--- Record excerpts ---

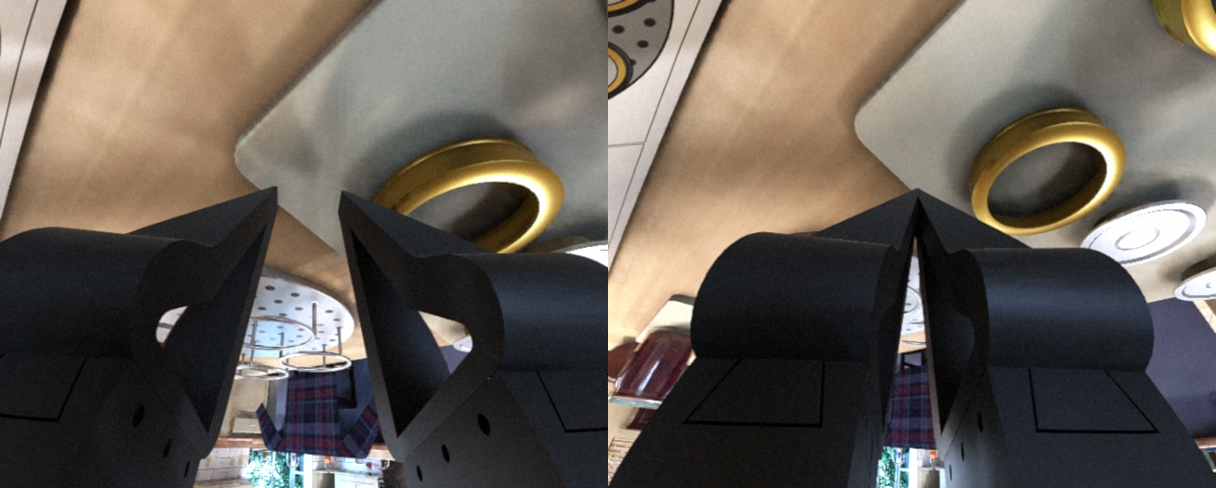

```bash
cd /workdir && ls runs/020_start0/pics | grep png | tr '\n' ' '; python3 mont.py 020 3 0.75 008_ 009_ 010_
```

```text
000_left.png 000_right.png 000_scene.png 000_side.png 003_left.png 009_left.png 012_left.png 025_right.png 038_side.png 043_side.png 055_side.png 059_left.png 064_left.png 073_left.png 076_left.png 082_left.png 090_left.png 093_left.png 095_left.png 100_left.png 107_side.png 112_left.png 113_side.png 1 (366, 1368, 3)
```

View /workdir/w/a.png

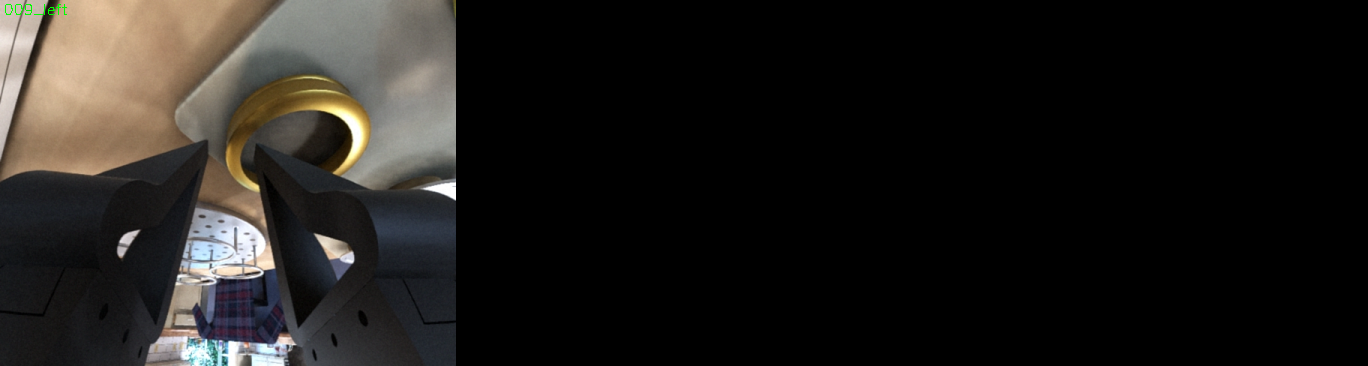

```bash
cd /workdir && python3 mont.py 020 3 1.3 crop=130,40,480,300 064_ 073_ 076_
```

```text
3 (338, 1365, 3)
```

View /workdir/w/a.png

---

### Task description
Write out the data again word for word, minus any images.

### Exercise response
```bash
cd /workdir && ls runs/020_start0/pics | grep png | tr '\n' ' '; python3 mont.py 020 3 0.75 008_ 009_ 010_
```

```text
000_left.png 000_right.png 000_scene.png 000_side.png 003_left.png 009_left.png 012_left.png 025_right.png 038_side.png 043_side.png 055_side.png 059_left.png 064_left.png 073_left.png 076_left.png 082_left.png 090_left.png 093_left.png 095_left.png 100_left.png 107_side.png 112_left.png 113_side.png 1 (366, 1368, 3)
```

View /workdir/w/a.png


```bash
cd /workdir && python3 mont.py 020 3 1.3 crop=130,40,480,300 064_ 073_ 076_
```

```text
3 (338, 1365, 3)
```

View /workdir/w/a.png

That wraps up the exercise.